In Hannover werden die Eisenbahnen seit diesem Frühjahr mit großer Thätigkeit gebaut. Mehre gesetzliche Anordnungen in Bezug auf die Einrichtung einer Regierungs-Eisenbahncasse und auf eine Mitwirkung der Stände durch Commissarien beim Bau sind publicirt worden. Besonders scheint man die Linie nach Harburg fördern zu wollen, um damit der Eisenbahn, die von Hamburg auf dem rechten Elbufer über Lauenburg und Mecklenburg nach Berlin gebaut werden soll, zuvorzukommen.
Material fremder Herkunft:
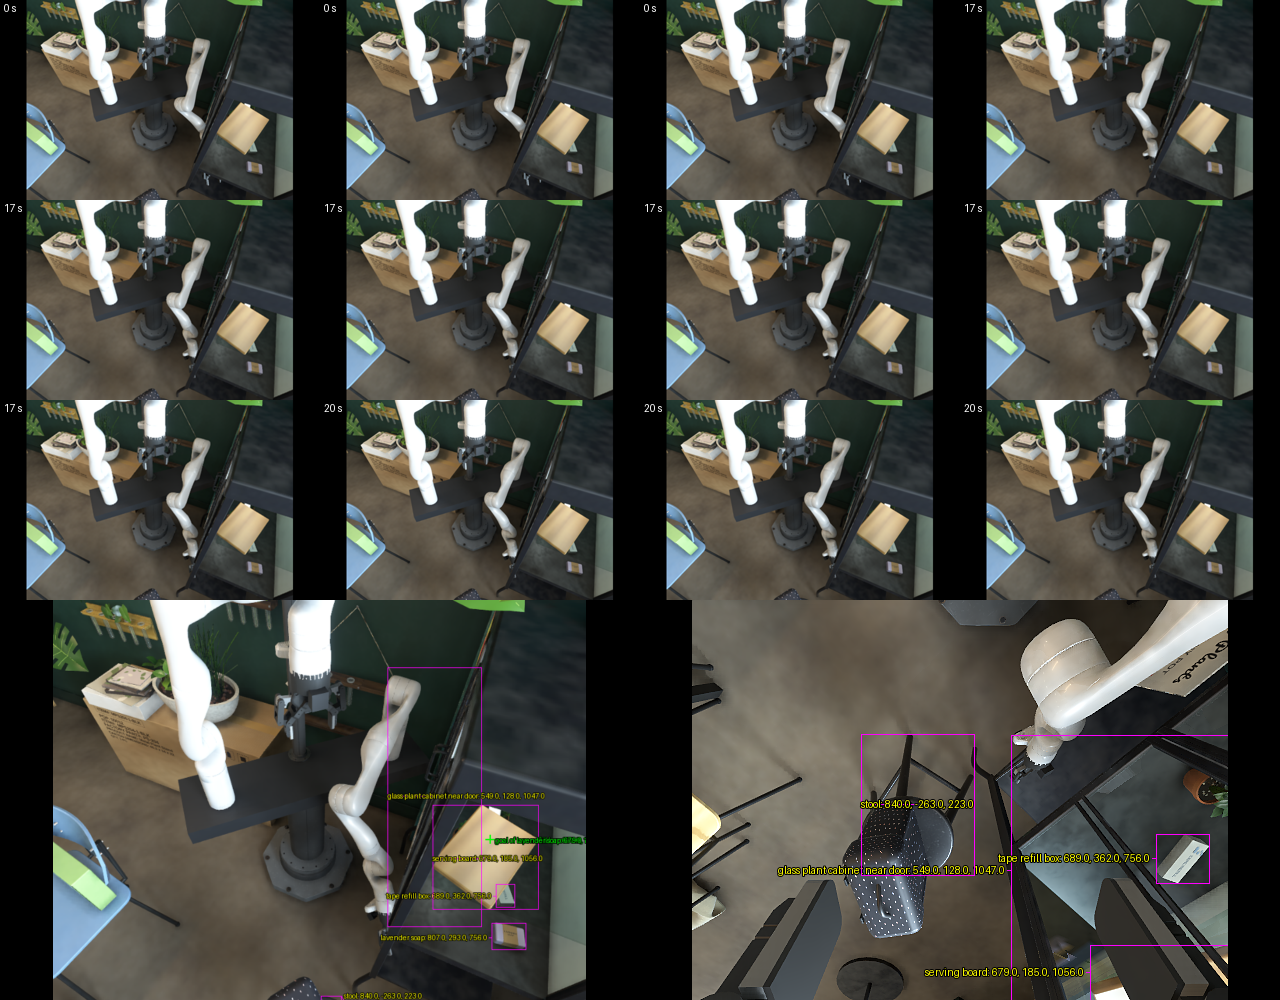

Kürzlich ist auch der bereits seit drei Jahren gegen den Magistrat der Hauptstadt anhängige Prozeß, wegen Beleidigung des Cabinets in einer an den Bundestag gerichtet gewesenen Eingabe, durch Urtheil des Oberappellationsgerichts von Celle entschieden worden. Das Erkenntniß erster Instanz – auf Gefängnißstrafe von einer Woche bis zu zwei Monaten, die durch Geld im Verhältniß von 50 Thlr. für jede Woche abgelöst werden kann – wurde bestätigt, und die Magistratsmitglieder haben sich bereits erklärt, die Geldstrafen zahlen zu wollen. Gleichzeitig trugen dieselben bei dem Könige darauf an, daß die in Folge jenes Prozesses gegen den Stadtdirector Rumann – denselben, welcher als Präsident im Jahre 1837, durch übereilte Aufhebung der Ständeversammlung, Stuve’s Protestation gegen die Vertagung unterbrach und die Beseitigung der Verfassung von 1833 erst möglich machte – verordnete Entlassung wieder aufgehoben werde. Inmittelst hatte derselbe mit dem Cabinet sich in besondere Verhandlungen eingelassen und eingewilligt, seine Entlassung mit vollem Gehalt zu nehmen. Dies wurde dem Magistrat auf seinen Antrag eröffnet, und als derselbe, im Einverständniß mit den Vertretern der Bürgerschaft, erklärte, die Uebernahme dieses Gehaltes auf die Stadtcasse, bei der Arbeitsfähigkeit Rumann’s, nicht verantworten zu können, bedrohte der König den Magistrat, daß gegen die in Untersuchung befangen gewesenen Mitglieder die Maßregeln zur Anwendung gebracht werden sollten, welche das Landesverfassungsgesetz von 1842 der Regierung gegen „königliche Diener“, wegen „gemeiner Verbrechen“ gestattet. Vor dieser Drohung wich der Magistrat, ohnehin durch Rumann’s Rücktritt in eine schiefe Stellung gerathen, zurück, und unterwarf sich dem Willen des Königs, welcher nun die Pension Rumann’s auf die Cabinetscasse unter höchlicher Belobung des Magistrats übernahm und Tags darauf nach England abreiste, um dort seinen Sitz im Oberhause einzunehmen und – der deutsche Souverain – der Königin von England den Eid der Treue und des Gehorsams zu leisten.

Ausland.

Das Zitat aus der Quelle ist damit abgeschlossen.